Miro en el celular una foto en blanco y negro de la inauguración de la avenida 9 de Julio en la que puede verse el chalet entre dos enormes antenas que esta especie de ciudadano Kane porteño había comprado y utilizaba para publicitar sus productos por la radio. Mientras una de las nietas de Díaz se ilusiona con poner algún día un hotel o restaurant de lujo en esta casa mítica, su hermana la trata de ingenua y lamenta que, a más de quince años de litigio, esta sociedad en comandita por acciones no pueda ponerse de acuerdo en nada, ni siquiera en venderla.
Desde la terraza puede verse también el interior de uno de los ambientes del chalet donde una silla mecedora parece hacer posible el oxímoron de relajarse en plena 9 de Julio. Si bien hoy nadie vive ahí adentro, en las últimas décadas fue alquilado por artistas como José Luis Perotta, fotógrafo destacado del rock nacional y autor, por ejemplo, de la imagen de tapa del disco Buen día día de Miguel Abuelo.
Mimí cuenta que una de las ventanas del chalet, hasta hace poco solía estar abierta, y entraban palomas haciendo verdaderos desastres. El techo a dos aguas parece confirmar la hipótesis de que Díaz se inspiró en las típicas casas marplatenses para mandar a construir esta –nunca mejor dicho– rara avis donde dormía la siesta antes de continuar la jornada laboral y regresar cada día a su hogar en Banfield.
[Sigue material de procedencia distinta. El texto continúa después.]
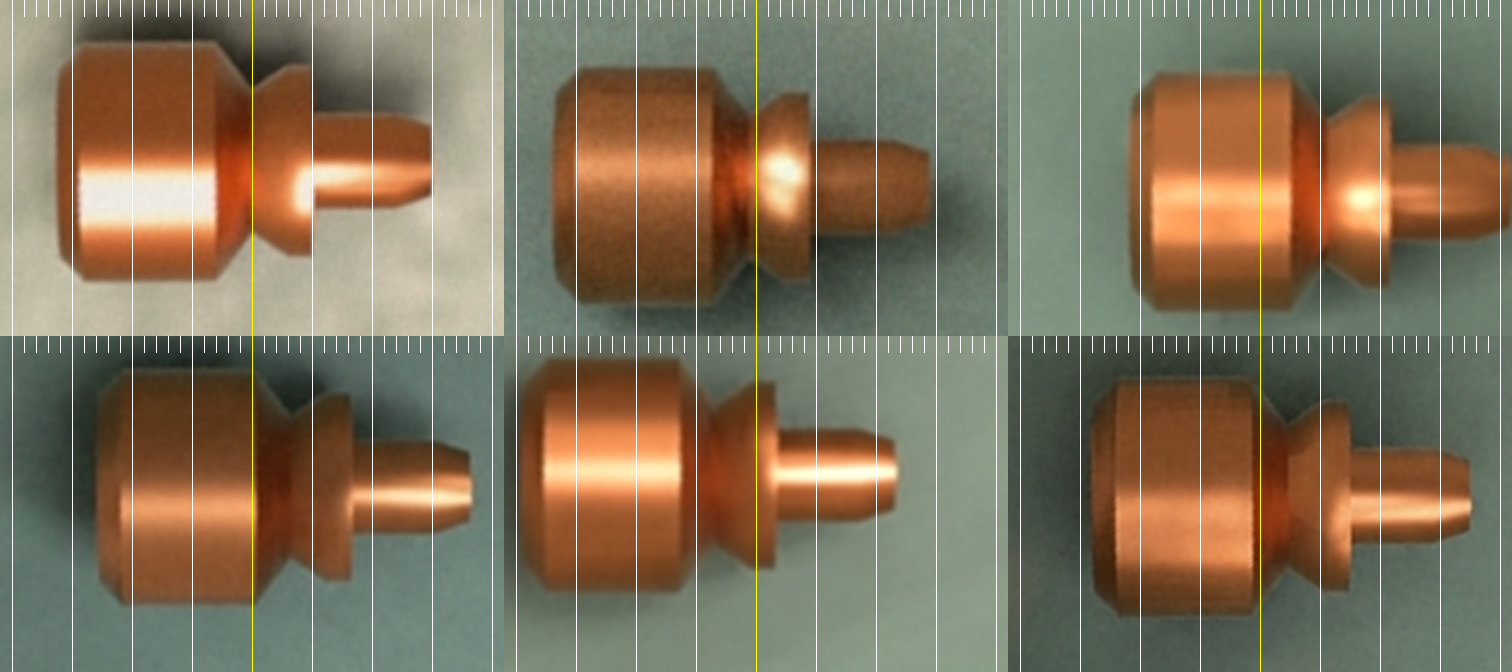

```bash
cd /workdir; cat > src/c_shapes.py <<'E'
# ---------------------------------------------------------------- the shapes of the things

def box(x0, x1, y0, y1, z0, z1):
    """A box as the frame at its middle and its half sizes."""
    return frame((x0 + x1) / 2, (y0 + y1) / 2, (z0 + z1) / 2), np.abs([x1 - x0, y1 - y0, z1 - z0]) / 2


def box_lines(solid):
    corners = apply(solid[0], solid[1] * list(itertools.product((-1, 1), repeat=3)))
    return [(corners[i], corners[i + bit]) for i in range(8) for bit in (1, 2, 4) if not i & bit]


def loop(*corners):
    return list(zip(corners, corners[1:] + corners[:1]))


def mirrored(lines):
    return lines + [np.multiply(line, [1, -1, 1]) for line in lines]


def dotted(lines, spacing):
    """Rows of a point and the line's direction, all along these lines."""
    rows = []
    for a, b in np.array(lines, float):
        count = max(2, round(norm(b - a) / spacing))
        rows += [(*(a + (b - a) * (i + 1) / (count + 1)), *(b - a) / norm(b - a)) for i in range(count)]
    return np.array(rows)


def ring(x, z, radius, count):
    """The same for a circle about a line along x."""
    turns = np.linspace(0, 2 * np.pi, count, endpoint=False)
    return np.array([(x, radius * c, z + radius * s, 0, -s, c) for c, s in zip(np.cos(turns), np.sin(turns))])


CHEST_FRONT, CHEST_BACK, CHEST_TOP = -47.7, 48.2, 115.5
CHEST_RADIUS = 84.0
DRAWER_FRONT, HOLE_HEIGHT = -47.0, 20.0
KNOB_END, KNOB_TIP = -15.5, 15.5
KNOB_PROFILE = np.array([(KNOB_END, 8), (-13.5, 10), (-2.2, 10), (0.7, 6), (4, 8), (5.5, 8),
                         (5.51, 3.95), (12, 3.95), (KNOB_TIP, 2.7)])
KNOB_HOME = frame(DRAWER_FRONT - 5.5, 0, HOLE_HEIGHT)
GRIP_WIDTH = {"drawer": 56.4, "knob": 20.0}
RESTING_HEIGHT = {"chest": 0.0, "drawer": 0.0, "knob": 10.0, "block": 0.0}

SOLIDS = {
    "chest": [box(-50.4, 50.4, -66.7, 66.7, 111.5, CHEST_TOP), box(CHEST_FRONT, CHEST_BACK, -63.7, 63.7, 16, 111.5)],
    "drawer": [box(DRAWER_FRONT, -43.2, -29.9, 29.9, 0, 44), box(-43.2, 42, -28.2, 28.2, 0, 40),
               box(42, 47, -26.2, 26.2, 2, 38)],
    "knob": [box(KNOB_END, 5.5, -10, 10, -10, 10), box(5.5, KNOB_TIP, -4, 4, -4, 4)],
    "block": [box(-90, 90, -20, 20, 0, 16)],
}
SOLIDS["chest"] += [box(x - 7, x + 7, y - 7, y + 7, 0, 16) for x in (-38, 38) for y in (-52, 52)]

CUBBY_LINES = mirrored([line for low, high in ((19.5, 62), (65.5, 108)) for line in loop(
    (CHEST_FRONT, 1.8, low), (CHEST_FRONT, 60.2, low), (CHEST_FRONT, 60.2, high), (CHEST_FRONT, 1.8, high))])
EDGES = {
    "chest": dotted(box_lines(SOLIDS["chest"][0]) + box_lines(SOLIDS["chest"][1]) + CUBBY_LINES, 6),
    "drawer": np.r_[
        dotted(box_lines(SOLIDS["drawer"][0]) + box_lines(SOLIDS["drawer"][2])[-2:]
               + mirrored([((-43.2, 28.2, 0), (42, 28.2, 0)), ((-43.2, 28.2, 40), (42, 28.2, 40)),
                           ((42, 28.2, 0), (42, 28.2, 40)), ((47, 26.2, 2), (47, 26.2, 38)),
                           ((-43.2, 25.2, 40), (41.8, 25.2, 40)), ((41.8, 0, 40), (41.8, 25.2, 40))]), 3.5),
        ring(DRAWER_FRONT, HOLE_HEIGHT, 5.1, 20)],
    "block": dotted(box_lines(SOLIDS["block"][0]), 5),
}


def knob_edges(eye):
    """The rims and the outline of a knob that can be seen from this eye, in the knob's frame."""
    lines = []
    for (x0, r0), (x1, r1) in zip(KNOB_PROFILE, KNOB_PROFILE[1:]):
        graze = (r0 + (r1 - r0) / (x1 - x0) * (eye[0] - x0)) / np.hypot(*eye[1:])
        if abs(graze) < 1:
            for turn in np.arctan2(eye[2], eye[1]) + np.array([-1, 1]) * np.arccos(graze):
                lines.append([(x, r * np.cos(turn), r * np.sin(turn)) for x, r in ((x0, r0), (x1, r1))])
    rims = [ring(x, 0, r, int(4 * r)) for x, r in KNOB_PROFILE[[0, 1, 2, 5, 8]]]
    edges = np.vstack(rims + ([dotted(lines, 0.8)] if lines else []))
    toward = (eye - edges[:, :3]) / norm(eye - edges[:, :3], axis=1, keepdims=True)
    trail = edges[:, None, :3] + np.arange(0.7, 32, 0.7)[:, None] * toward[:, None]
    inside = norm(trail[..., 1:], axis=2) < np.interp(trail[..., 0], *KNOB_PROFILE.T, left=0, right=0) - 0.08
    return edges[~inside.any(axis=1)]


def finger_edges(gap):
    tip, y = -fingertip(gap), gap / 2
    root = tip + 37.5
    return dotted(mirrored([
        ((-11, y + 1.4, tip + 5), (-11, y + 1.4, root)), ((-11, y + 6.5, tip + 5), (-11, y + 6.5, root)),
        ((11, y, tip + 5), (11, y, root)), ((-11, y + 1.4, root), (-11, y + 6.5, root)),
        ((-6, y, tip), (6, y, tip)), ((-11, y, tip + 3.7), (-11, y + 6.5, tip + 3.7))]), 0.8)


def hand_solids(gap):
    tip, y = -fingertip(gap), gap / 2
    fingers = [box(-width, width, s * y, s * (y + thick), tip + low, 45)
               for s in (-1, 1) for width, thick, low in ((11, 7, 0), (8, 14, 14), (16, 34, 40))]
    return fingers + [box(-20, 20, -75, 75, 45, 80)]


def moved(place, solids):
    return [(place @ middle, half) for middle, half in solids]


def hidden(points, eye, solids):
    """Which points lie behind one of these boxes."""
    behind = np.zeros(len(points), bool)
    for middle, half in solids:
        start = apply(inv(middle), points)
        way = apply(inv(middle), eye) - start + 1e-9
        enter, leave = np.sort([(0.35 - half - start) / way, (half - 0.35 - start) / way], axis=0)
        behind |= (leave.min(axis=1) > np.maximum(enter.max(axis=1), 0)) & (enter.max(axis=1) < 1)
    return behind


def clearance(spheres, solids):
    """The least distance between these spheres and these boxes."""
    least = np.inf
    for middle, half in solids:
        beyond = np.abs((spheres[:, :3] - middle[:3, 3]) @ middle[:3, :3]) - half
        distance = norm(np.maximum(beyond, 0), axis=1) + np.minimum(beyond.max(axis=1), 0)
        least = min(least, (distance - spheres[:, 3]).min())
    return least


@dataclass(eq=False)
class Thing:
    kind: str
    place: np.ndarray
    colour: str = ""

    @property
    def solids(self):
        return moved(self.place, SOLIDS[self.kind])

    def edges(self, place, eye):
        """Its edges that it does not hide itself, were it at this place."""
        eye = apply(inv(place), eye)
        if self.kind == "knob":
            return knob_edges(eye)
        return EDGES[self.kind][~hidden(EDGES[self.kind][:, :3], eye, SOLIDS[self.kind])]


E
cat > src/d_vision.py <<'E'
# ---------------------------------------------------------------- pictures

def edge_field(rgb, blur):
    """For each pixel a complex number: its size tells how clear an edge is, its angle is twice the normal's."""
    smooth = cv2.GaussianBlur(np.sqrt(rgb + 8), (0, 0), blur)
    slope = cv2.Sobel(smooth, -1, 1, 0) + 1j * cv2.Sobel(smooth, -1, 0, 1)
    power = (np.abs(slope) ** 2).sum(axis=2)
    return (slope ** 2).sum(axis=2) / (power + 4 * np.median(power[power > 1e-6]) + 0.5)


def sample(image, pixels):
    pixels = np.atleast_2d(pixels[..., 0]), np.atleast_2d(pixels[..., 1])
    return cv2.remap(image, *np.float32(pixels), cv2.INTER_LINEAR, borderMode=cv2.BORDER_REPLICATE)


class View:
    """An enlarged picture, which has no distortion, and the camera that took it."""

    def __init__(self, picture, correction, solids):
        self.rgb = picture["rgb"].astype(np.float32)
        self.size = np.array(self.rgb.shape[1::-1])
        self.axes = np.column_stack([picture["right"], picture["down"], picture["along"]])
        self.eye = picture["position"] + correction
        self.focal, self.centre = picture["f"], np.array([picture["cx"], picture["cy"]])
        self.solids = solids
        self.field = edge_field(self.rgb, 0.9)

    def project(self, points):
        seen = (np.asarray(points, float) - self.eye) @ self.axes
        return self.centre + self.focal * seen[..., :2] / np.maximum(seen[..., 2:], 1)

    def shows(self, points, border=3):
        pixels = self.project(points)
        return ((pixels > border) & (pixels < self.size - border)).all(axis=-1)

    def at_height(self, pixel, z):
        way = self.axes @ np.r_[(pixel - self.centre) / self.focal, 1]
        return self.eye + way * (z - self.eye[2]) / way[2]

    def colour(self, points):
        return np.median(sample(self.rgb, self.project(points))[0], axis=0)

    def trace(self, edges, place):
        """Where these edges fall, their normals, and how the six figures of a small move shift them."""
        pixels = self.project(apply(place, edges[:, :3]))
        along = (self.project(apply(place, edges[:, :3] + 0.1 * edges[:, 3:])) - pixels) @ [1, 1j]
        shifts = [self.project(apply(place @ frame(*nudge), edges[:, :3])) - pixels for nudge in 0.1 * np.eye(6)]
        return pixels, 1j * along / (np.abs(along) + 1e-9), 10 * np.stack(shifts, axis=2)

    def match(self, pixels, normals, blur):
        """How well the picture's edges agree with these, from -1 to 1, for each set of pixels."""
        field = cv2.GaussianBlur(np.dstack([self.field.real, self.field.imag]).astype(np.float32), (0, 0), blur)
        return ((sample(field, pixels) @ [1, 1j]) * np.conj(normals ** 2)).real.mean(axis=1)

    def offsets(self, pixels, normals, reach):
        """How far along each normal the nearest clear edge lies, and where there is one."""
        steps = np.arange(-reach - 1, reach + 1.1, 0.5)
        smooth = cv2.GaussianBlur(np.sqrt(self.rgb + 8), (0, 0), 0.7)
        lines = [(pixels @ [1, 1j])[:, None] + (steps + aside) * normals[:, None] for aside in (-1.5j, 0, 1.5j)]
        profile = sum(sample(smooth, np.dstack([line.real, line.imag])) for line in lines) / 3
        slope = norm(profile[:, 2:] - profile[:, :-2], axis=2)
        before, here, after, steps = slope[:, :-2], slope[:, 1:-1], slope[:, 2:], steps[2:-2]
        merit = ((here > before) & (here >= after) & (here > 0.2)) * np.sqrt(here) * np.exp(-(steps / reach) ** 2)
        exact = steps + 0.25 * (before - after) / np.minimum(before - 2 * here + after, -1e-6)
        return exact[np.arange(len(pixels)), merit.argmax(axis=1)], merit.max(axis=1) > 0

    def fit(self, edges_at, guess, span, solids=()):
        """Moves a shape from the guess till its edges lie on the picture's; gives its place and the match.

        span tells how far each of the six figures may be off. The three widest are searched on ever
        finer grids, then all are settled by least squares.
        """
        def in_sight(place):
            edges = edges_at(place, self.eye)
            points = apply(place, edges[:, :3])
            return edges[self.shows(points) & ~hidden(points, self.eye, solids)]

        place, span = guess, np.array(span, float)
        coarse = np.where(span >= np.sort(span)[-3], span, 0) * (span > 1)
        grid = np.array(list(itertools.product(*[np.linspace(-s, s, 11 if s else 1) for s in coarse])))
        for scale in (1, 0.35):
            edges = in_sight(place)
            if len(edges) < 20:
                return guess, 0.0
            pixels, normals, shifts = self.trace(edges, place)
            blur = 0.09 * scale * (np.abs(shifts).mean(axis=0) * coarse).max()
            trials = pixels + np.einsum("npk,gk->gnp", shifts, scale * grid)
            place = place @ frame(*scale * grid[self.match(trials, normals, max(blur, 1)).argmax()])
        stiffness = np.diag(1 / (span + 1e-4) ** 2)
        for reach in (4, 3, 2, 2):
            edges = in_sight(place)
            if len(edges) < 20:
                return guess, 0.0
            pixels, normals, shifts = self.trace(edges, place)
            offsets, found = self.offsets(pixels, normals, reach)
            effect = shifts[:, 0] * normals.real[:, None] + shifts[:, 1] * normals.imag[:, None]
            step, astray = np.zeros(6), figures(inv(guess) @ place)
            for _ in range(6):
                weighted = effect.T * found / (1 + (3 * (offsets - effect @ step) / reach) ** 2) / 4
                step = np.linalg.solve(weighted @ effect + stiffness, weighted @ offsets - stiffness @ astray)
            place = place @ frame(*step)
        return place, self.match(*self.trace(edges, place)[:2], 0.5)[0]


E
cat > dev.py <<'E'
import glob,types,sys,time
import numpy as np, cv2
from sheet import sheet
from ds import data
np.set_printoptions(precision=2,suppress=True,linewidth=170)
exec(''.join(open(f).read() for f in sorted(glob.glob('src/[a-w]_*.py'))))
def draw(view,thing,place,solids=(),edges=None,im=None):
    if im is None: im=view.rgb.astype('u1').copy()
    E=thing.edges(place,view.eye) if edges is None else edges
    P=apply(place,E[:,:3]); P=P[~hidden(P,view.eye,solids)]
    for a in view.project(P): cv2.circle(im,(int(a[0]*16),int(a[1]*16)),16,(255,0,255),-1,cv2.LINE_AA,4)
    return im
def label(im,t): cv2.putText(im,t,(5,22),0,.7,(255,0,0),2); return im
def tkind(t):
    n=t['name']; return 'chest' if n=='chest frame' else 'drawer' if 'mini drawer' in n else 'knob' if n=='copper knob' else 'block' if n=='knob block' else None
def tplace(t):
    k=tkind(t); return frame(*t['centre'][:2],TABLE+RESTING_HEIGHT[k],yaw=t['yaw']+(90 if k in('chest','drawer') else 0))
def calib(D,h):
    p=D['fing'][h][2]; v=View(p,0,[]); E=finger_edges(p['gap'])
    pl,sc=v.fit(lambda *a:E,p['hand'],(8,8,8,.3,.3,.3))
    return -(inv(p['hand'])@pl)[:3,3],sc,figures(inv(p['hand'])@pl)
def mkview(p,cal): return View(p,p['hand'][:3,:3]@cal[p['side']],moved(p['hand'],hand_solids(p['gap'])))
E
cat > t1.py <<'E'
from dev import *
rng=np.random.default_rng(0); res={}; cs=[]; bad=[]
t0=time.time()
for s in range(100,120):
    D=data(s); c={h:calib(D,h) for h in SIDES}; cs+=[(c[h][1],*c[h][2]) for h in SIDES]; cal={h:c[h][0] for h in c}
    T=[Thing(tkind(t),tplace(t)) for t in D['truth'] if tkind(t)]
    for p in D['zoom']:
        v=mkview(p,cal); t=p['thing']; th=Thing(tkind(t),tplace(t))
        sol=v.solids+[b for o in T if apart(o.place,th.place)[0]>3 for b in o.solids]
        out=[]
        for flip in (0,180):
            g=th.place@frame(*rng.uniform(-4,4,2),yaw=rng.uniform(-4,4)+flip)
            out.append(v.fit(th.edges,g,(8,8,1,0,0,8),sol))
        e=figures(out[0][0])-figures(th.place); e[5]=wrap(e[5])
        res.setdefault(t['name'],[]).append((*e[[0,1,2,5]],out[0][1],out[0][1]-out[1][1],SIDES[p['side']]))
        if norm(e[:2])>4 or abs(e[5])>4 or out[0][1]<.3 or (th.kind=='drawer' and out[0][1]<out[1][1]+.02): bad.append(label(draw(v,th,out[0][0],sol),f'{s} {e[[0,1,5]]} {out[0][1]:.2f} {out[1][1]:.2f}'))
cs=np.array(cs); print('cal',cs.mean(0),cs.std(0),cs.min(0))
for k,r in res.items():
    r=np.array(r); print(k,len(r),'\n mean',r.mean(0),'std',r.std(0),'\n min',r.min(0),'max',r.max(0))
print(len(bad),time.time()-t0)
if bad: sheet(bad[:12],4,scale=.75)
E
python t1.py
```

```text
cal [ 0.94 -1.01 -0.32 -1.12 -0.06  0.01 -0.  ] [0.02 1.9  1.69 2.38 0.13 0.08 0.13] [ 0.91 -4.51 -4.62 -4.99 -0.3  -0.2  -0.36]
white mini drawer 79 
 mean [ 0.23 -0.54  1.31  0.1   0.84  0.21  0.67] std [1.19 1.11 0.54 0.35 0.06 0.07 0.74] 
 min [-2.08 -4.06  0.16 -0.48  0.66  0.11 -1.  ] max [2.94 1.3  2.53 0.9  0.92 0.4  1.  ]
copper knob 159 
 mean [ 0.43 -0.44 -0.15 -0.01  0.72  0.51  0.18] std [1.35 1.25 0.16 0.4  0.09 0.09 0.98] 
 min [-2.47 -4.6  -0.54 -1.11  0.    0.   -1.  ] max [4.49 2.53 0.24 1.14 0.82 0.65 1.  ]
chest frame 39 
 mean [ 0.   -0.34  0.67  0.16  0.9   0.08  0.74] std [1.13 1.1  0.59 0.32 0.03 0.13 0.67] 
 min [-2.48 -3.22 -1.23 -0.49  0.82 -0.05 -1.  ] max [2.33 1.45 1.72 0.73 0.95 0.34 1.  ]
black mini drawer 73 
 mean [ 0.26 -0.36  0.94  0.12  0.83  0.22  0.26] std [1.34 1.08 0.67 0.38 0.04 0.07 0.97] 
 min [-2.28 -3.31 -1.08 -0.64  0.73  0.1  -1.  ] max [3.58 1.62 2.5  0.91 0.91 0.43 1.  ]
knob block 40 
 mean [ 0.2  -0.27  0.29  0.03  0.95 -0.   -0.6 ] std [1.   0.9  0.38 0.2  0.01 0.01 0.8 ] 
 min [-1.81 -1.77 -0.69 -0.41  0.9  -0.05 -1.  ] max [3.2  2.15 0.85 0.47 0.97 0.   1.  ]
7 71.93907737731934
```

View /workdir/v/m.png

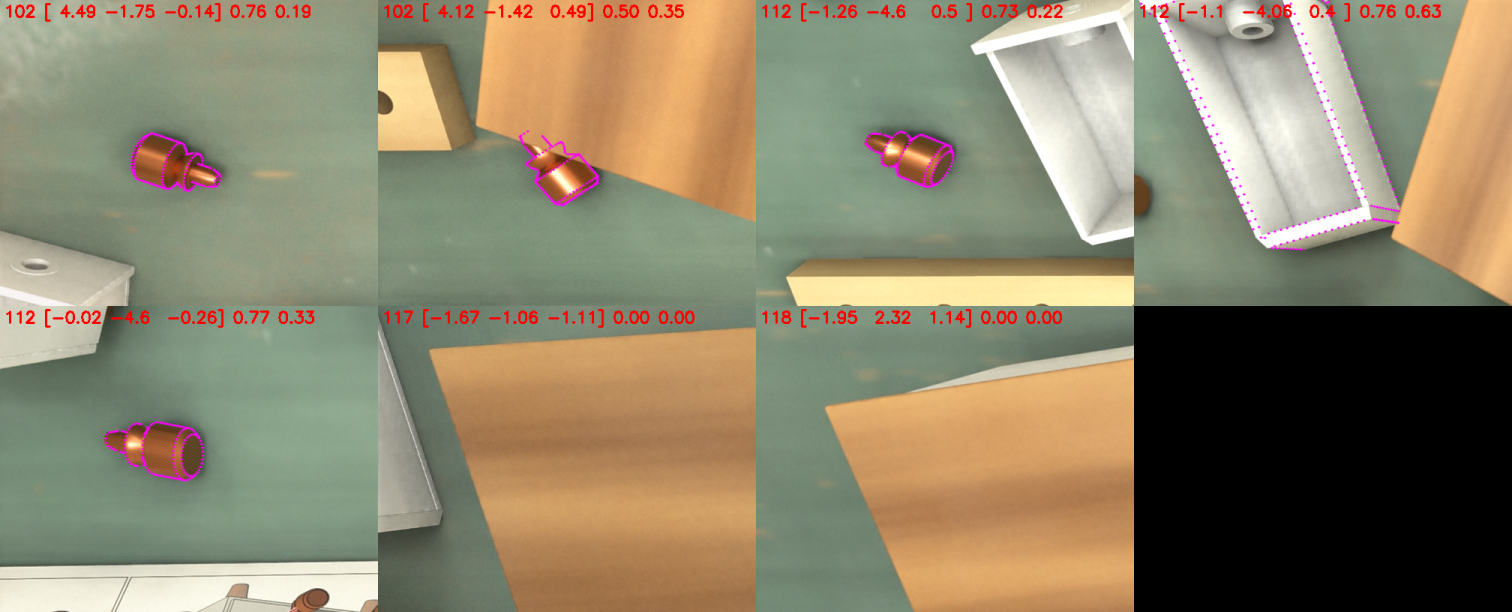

Bajamos en el ascensor y, luego de una charla con las nietas de Rafael Díaz, vuelvo a ver la sonrisa de Willy. Justo cuando decido no molestarlo, insistiéndole con lo de la anécdota, él mismo me cuenta que ayer entró al edificio un brasileño. De forma tan natural que él pensó que trabajaba en alguna de las oficinas pero, después de unos minutos, volvió preguntando cómo tenía que hacer para subir a la terraza para ver el chalet. Willy le dijo que, lamentablemente, no podía hacerlo por tratarse de un lugar privado; el brasileño le retrucó que en Internet había leído que se podía entrar, y él había viajado especialmente al país para poder subir.
Si Internet lo decía, era legal, y él no tenía derecho a negarle el acceso.
Con esa evidencia se quedó insistiendo hasta que se hizo de noche.